Jakarta –
Direktorat Jenderal Perhubungan Laut ingin menetapkan Selat Lombok yang dikelilingi Kawasan Konservasi yaitu Kepulauan Nusa Penida dan Gili Matra sebagai Kawasan Laut Kritis (PSSA).
Usulan keputusan ini hendaknya disampaikan pada Sidang ke-82 Marine Environmental Protection Committee (IMO)-Marine Environmental Protection (MEPC) pada 30 September hingga 4 Oktober 2024.
Dalam rangka finalisasi dokumen penyerahan Selat Lombok sebagai PSSA, Kementerian Jalan Raya telah mengadakan FGD nasional pada Mei lalu dan disusul FGD nasional pada hari ini.
Hal tersebut disampaikan Sekretaris Jenderal Kementerian Perhubungan Laut Lollan Panjaitan saat membuka FGD Internasional Persiapan Pengiriman Dokumen PSSA Selat Lombok yang digelar di Padma Hotel & Resorts, Legian Bali, Selasa (4/6).
Berbeda dengan FGD Nasional yang dilaksanakan pada Mei lalu, FGD internasional ini juga mengundang perwakilan Negara Anggota IMO di Jakarta, negara maritim lain yang berkepentingan di Selat Lombok seperti Jepang, Tiongkok, Australia, Filipina, Papua Nugini, dan Timor. Mpumalanga, dan Forum/Pusat adalah pemangku kepentingan.

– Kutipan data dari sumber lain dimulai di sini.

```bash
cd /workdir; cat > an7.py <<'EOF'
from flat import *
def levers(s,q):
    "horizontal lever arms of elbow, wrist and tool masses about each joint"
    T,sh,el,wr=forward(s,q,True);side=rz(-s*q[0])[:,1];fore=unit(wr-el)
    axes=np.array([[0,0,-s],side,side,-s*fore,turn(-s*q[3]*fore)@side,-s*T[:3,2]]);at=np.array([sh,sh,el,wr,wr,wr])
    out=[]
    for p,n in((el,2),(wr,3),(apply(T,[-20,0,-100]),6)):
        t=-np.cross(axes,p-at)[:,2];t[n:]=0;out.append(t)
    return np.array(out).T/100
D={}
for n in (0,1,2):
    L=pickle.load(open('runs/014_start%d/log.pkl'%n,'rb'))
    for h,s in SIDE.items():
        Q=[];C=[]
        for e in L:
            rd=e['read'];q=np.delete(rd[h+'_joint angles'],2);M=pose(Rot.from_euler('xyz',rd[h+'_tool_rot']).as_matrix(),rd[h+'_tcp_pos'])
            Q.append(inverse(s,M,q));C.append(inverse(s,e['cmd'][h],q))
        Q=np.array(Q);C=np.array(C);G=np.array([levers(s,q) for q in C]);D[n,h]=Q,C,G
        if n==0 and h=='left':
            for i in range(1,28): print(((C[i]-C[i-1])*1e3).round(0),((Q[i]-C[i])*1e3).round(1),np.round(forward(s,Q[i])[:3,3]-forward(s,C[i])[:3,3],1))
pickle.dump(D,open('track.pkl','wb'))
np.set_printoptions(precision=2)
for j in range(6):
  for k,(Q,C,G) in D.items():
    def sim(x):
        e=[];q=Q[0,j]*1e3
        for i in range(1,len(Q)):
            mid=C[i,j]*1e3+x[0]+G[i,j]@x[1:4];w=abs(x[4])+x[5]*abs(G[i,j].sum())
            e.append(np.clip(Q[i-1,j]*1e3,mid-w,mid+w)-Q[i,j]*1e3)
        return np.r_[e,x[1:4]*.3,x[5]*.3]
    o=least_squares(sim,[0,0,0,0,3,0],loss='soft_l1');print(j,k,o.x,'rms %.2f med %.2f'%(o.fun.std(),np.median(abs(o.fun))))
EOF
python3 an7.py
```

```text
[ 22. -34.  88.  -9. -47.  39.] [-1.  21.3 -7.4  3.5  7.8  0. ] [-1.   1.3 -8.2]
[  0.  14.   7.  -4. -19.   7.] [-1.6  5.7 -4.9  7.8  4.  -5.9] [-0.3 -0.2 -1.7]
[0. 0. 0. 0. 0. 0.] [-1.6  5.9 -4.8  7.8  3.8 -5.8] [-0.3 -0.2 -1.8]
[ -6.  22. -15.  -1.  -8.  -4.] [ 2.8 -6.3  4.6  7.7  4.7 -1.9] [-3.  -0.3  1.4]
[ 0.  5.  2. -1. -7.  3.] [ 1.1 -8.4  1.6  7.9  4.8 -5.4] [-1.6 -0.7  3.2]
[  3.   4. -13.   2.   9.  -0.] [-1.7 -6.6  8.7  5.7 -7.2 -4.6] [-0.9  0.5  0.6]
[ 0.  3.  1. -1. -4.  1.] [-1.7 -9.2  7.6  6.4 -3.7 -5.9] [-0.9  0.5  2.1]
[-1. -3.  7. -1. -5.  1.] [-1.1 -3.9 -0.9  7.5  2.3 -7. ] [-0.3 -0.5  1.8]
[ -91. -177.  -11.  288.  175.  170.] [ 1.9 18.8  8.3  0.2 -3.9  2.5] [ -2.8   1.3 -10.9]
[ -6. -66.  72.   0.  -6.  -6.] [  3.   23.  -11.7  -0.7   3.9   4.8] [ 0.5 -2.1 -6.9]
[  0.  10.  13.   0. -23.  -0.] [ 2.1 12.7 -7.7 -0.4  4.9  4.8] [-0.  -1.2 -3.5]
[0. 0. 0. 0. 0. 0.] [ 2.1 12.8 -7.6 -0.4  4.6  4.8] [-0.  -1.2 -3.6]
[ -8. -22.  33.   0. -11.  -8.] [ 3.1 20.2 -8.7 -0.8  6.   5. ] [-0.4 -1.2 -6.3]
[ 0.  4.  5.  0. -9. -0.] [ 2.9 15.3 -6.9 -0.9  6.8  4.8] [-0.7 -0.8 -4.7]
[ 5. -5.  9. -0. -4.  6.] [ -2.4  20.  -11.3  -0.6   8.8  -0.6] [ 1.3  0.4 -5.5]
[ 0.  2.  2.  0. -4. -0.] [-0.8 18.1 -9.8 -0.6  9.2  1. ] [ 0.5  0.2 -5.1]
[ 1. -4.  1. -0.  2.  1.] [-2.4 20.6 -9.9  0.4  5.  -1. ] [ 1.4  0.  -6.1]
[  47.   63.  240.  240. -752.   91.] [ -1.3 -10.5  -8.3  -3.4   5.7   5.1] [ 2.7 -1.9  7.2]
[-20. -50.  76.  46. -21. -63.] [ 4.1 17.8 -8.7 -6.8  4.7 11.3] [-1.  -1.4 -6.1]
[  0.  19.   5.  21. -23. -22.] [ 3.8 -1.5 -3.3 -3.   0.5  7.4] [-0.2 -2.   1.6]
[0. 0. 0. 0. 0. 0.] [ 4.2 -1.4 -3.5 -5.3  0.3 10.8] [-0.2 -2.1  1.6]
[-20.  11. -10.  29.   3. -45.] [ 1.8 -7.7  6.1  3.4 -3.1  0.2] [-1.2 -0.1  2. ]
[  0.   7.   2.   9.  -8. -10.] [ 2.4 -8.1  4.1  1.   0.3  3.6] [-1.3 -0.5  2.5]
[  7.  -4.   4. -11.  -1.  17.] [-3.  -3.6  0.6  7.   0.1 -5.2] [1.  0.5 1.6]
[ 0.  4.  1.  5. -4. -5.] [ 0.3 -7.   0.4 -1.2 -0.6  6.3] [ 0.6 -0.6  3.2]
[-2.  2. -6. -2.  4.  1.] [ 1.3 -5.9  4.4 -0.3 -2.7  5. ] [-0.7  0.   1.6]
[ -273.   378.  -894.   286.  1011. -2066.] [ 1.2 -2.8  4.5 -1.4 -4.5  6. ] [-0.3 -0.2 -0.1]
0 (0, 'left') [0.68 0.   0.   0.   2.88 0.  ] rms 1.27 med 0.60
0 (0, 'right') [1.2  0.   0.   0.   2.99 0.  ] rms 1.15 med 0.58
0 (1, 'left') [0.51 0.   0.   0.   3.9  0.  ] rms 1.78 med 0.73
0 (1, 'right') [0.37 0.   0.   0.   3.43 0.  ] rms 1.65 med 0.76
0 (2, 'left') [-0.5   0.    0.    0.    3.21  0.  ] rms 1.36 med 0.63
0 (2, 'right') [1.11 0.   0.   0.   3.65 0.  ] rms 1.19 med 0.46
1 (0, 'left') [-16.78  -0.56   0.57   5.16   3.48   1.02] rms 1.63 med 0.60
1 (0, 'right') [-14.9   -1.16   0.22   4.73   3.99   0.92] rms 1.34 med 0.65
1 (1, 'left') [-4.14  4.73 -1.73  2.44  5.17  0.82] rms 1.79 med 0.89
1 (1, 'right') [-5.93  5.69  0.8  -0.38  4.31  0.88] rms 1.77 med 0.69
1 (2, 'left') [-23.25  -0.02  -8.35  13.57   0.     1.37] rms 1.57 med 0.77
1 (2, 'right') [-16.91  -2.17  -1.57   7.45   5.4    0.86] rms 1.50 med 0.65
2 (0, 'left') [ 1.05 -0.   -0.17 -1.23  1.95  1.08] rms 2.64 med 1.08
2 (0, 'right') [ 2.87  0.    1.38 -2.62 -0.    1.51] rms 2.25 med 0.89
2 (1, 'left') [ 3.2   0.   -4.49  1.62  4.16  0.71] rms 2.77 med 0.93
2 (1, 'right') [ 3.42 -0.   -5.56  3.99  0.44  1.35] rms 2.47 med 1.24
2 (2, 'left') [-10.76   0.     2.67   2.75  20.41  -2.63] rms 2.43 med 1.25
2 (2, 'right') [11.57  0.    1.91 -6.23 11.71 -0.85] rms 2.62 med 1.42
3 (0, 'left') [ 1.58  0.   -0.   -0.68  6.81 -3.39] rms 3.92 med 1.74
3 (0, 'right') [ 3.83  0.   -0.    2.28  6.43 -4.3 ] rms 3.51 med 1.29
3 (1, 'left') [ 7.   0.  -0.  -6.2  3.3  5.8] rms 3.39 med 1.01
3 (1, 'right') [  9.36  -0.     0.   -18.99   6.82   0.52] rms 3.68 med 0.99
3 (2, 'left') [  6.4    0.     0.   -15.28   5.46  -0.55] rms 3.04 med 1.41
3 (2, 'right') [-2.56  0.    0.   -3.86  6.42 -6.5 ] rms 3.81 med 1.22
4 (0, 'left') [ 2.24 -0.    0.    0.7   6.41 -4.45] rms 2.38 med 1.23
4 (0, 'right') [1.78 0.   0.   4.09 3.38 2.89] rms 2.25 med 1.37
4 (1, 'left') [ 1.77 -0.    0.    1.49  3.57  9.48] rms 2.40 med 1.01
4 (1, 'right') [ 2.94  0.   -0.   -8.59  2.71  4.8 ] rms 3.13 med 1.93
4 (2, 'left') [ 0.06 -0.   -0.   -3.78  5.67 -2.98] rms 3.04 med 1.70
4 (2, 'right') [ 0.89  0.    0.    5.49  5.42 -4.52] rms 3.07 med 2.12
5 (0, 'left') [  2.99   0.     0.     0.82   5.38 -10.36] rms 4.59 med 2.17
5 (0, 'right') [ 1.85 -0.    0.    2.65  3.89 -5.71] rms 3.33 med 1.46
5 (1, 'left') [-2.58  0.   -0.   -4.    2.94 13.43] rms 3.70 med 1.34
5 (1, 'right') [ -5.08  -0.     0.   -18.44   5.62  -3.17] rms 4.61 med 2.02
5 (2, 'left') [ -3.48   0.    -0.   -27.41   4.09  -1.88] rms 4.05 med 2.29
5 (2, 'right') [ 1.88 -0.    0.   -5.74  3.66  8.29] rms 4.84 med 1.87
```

“Kami berharap mendapat dukungan, ide dan saran dari negara-negara anggota IMO dan negara tetangga yang berminat dengan Selat Lombok. Selain itu, kami juga berharap mendapat saran teknis dari para ahli untuk persiapan inspeksi yang akan dilakukan IMO, kata Lollan dalam keterangan yang ditulisnya kepada pers, Rabu (5/6/2024).
Dalam FGD internasional tersebut, jelas Lollan, pihaknya menghadirkan 3 (tiga) orang pakar terkait PSSA. Yang pertama adalah Edward Kleverlaan yang bekerja sebagai Direktur London Convention and Agreement Office di IMO, Direktur Tim Perlindungan Lingkungan KKP Amerh Hakim, dan peneliti di Institut Teknologi Surabaya (ITS).
Lollan menekankan pentingnya penunjukan Selat Lombok sebagai PSSA sebagai bentuk tanggung jawab Indonesia dalam melakukan tindakan perlindungan lingkungan laut sebagai anggota Organisasi Maritim Internasional (IMO) dan anggota Dewan IMO saat itu. tahun 2024-2025.
Menurutnya, upaya mengangkat Selat Lombok sebagai PSSA dimulai pada tahun 2016 dengan permohonan yang dikirimkan Pemerintah Indonesia pada Pertemuan Regional Ketiga Proyek IMO-NORAD tentang Pencegahan Pencegahan Kapal dan Pembentukan PSSA di Lombok, Barat. . Nusa Tenggara. Hal ini disusul dengan pernyataan pada Makalah Informasi Sesi 71 Komite Perlindungan Lingkungan Laut (MEPC) pada tahun 2017.
“Selat Lombok ditetapkan sebagai PSSA karena lokasinya yang strategis dan merupakan rumah bagi lebih dari 2000 (dua ribu) spesies laut, termasuk enam (6) dari tujuh (tujuh) spesies penyu yang dilindungi. dunia,” jelasnya.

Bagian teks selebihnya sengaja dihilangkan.